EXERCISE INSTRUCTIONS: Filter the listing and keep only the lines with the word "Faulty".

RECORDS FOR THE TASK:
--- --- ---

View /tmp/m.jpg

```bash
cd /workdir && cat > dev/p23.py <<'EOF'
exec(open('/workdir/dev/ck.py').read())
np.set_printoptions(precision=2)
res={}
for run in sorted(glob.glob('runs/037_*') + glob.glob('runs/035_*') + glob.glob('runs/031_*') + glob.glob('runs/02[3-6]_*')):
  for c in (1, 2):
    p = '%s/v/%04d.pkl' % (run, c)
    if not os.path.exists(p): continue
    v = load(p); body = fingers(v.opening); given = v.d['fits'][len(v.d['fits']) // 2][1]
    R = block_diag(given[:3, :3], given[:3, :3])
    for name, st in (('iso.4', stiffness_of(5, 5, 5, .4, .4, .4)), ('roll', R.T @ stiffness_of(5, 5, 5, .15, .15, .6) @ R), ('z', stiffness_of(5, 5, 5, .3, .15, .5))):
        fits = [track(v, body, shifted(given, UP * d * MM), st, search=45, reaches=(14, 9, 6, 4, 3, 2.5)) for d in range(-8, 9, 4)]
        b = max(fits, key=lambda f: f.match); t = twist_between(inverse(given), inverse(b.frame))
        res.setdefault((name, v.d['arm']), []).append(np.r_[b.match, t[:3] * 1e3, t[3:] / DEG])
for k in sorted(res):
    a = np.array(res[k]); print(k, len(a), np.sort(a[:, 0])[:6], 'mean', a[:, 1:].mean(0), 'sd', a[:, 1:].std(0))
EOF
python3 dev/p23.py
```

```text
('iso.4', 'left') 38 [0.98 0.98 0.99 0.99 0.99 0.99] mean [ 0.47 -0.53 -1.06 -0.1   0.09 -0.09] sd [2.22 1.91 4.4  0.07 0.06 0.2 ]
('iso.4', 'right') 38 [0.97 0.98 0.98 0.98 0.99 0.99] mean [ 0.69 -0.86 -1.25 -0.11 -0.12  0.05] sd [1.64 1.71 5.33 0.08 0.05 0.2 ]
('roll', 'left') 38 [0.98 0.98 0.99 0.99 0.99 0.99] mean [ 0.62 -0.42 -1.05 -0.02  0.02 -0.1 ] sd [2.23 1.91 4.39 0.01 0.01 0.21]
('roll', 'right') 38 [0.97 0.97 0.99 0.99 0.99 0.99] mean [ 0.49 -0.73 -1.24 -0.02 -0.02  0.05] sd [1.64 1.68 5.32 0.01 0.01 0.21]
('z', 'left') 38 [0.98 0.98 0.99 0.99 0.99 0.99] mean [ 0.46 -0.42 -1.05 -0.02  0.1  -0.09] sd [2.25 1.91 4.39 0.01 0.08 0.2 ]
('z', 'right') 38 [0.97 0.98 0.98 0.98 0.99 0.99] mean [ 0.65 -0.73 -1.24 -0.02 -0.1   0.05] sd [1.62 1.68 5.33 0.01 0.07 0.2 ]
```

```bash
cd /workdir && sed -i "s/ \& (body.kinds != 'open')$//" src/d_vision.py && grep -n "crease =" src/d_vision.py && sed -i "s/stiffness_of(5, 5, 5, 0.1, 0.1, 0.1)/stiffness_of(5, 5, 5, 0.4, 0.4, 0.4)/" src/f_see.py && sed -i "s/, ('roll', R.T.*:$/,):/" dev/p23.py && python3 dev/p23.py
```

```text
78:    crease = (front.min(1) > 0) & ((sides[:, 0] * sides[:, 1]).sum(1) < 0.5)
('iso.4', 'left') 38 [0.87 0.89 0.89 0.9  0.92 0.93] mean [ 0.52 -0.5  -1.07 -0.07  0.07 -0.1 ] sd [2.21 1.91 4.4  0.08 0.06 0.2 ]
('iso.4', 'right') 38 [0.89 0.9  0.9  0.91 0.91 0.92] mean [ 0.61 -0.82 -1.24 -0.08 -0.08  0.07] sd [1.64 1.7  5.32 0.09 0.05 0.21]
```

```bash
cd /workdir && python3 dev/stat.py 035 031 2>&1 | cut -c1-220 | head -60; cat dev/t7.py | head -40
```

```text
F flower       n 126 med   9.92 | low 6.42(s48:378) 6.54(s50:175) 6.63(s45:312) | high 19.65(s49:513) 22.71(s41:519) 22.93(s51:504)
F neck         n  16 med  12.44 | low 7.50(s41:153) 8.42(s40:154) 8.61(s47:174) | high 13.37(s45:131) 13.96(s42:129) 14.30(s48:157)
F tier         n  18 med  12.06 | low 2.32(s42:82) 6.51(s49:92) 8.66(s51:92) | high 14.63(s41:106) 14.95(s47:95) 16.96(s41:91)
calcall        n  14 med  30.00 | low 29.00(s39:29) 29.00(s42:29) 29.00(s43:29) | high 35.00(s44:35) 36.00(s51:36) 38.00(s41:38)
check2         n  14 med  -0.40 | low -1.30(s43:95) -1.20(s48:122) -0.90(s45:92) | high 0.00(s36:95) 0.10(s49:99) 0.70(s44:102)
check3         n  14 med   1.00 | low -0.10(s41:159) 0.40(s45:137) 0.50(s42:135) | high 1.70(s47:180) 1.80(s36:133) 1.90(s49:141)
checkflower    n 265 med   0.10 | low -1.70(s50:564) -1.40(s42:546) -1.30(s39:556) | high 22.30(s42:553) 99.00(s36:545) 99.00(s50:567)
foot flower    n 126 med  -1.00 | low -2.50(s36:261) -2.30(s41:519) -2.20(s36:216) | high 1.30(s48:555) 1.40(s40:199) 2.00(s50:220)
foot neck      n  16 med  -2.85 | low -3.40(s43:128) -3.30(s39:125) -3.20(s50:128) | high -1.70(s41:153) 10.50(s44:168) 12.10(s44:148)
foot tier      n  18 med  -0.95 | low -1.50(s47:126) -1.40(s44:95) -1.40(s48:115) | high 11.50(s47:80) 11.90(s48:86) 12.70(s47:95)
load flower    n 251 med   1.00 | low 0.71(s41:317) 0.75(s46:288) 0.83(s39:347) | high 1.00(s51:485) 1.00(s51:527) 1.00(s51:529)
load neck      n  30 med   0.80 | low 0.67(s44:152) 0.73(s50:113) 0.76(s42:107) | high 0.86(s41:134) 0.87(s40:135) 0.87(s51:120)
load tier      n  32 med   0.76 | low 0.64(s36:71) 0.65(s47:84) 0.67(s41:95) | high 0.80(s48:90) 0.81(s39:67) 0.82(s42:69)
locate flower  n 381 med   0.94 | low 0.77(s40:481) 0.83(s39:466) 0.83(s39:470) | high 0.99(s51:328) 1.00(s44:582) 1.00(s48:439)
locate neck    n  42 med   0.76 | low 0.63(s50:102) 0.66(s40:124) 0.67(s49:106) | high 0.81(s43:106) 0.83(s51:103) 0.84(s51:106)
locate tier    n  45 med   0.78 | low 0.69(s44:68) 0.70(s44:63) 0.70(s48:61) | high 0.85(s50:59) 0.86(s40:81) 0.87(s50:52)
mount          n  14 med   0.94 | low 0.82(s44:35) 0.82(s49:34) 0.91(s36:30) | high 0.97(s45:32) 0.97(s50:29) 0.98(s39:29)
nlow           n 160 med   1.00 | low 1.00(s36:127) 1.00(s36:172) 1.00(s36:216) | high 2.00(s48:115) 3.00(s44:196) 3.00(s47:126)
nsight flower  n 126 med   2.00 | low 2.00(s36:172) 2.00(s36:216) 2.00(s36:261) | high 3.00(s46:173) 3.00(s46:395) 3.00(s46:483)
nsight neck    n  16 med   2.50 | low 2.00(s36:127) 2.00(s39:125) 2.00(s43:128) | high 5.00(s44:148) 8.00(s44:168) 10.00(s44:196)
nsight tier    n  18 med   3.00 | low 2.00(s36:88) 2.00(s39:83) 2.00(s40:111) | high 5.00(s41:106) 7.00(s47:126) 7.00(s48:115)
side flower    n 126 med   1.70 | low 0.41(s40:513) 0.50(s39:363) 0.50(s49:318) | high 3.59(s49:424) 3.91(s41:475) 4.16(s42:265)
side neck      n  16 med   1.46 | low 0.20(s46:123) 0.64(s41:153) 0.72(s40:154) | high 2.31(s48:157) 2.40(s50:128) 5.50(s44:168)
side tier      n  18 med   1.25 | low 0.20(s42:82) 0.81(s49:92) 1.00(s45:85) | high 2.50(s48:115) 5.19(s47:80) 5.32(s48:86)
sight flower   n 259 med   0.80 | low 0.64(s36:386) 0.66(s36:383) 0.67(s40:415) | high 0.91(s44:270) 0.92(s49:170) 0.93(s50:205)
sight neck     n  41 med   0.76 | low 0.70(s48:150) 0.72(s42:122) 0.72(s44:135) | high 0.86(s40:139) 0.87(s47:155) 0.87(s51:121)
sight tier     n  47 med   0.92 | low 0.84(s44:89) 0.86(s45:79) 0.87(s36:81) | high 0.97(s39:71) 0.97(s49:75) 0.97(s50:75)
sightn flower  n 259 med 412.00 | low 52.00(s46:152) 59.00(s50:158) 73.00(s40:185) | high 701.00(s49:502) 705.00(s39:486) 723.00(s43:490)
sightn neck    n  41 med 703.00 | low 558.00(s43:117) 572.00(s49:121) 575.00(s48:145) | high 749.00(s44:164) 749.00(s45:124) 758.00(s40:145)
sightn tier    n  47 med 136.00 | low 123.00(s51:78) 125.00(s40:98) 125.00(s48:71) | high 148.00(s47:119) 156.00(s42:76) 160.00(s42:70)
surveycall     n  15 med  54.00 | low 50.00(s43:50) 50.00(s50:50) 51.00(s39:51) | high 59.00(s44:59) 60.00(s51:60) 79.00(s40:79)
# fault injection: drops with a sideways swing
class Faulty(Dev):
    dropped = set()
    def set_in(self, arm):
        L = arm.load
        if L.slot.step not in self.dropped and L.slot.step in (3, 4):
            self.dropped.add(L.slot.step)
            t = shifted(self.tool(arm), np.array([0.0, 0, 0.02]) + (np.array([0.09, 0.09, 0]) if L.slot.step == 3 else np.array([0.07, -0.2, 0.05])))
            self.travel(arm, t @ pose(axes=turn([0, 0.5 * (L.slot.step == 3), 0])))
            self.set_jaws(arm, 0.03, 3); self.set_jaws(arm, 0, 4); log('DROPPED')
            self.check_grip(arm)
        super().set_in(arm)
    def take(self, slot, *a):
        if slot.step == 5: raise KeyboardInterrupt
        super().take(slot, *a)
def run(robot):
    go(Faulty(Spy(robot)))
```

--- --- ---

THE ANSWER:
class Faulty(Dev):
    go(Faulty(Spy(robot)))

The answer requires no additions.